When asked to name three things they associate with Whitby, other than the abbey, most people might begin with Captain Cook, Dracula and jet (closely followed by kippers and possibly Easter). Since Cook, Dracula and the Synod of Whitby (when the formula for calculating the date of Easter was agreed) are archaeologically tricky, and since herring bones are hardly unique to the town, this piece will instead discuss the evidence for the 19th- and early 20th-century Whitby jet manufacturing industry. ‘Whitby Jet’ is, however, something of a misnomer, since in its heyday the raw material was mostly mined in the central and western parts of the North York Moors (or sometimes imported from Europe) and then brought to Whitby for working.
In the medieval period, there was a small industry in Whitby making rosary beads and items such as small crosses. Thereafter, the black stone (a form of fossilized monkey-puzzle tree) waned in popularity, although there was some revival of the industry in the early 19th century. However, it was the prolonged period of mourning of Queen Victoria after the death of Prince Albert that brought jet jewellery back into fashion, launching a boom that continued to the end of the century.
How was jet worked during the Victorian period, and by whom? Where was this work carried out and what evidence is likely to remain in the ground? Jet brought from the mines was sold on by traders. Blocks of jet were split using chisels or saws and distributed to individual craftsmen. Being relatively soft, many pieces were hand-carved using a range of simple tools such as knives, chisels and even old screwdrivers, or else worked on a lathe. Buffing to achieve a fine finish was achieved using polishing wheels.

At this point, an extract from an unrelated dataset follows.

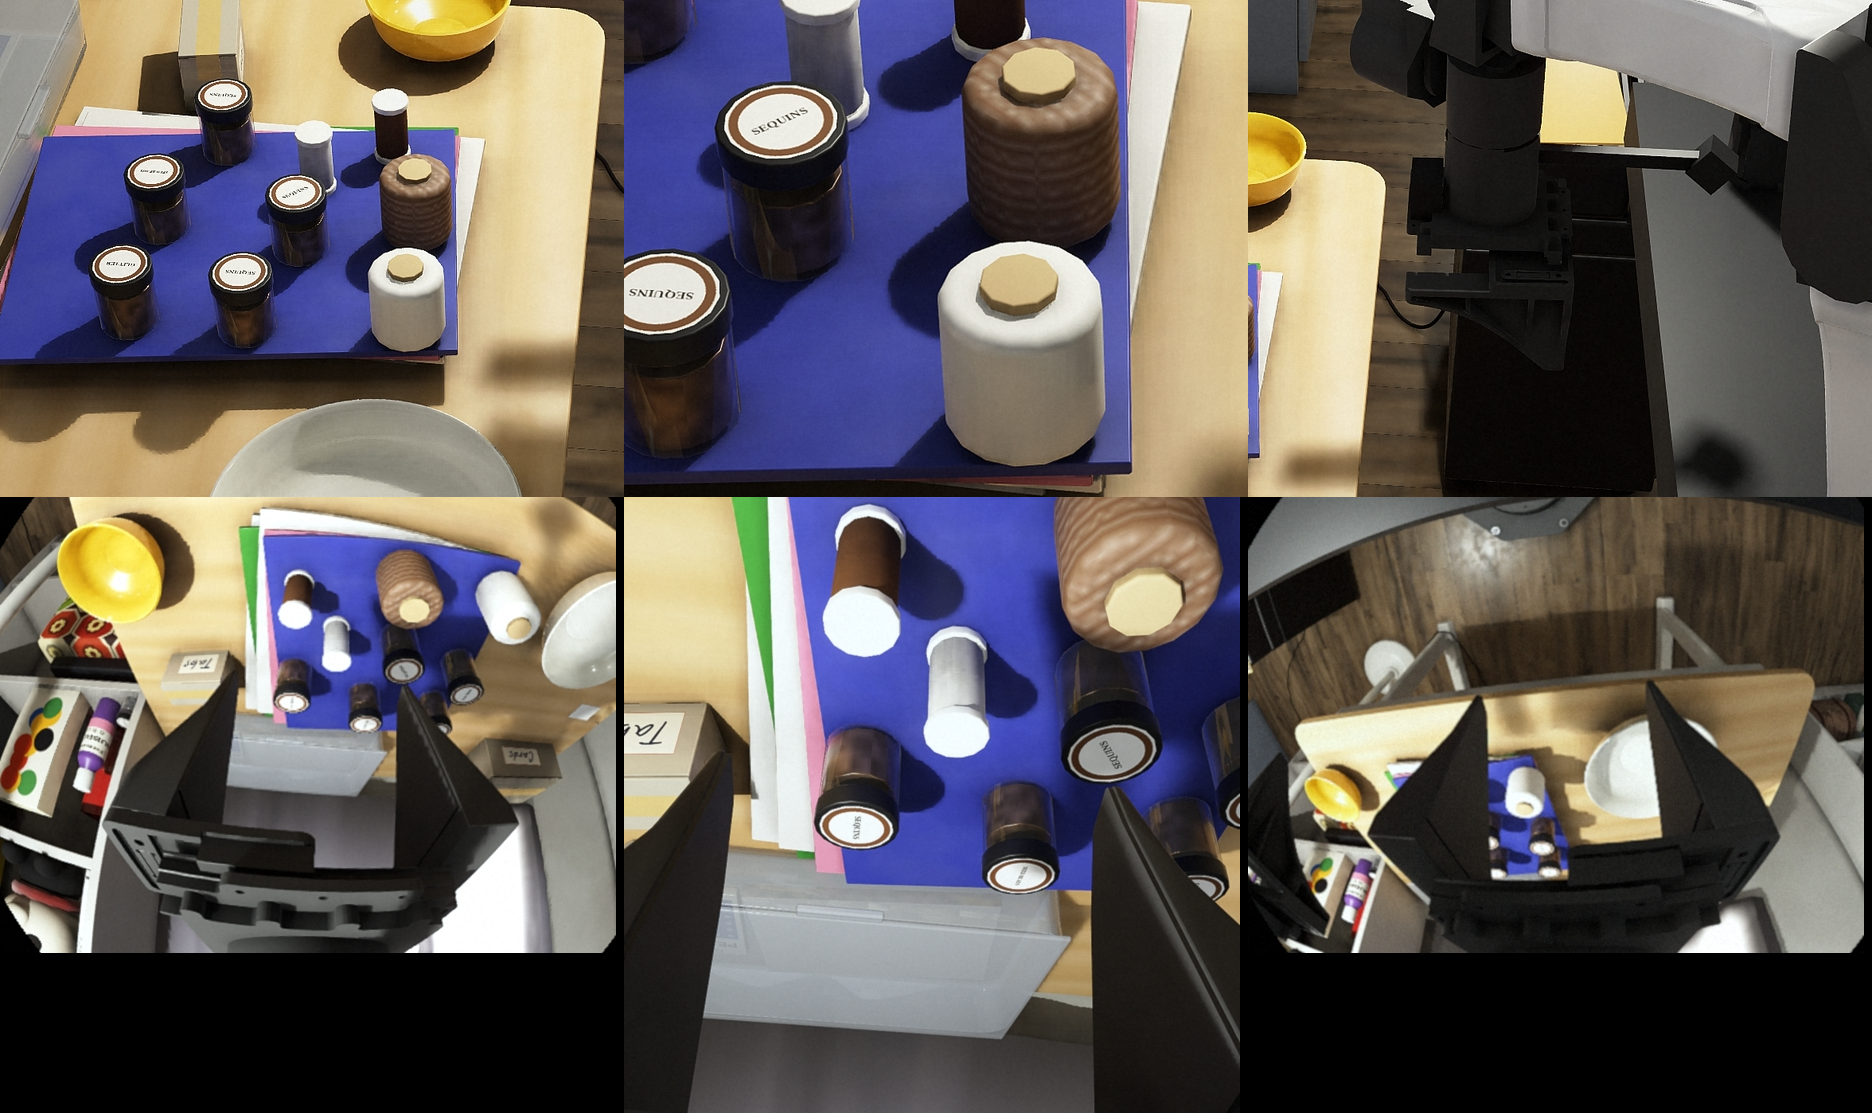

Although there are records of numerous workshops and salesrooms, much of the jet-working happened in temporary sheds around the fringes of the town or as a home-based cottage industry, with the craftsmen paid on piece-rates. Typically, in the narrow, dark streets of the town, the workroom would have been in the attic, lit by a large dormer window. Many such buildings still exist around the town. A complete jet workshop discovered in a walled-up attic in Burns Yard is now displayed at the Whitby Jet Heritage Centre in Church Street. This demonstrates the somewhat homemade and improvised character of many of the tools used for jet-carving.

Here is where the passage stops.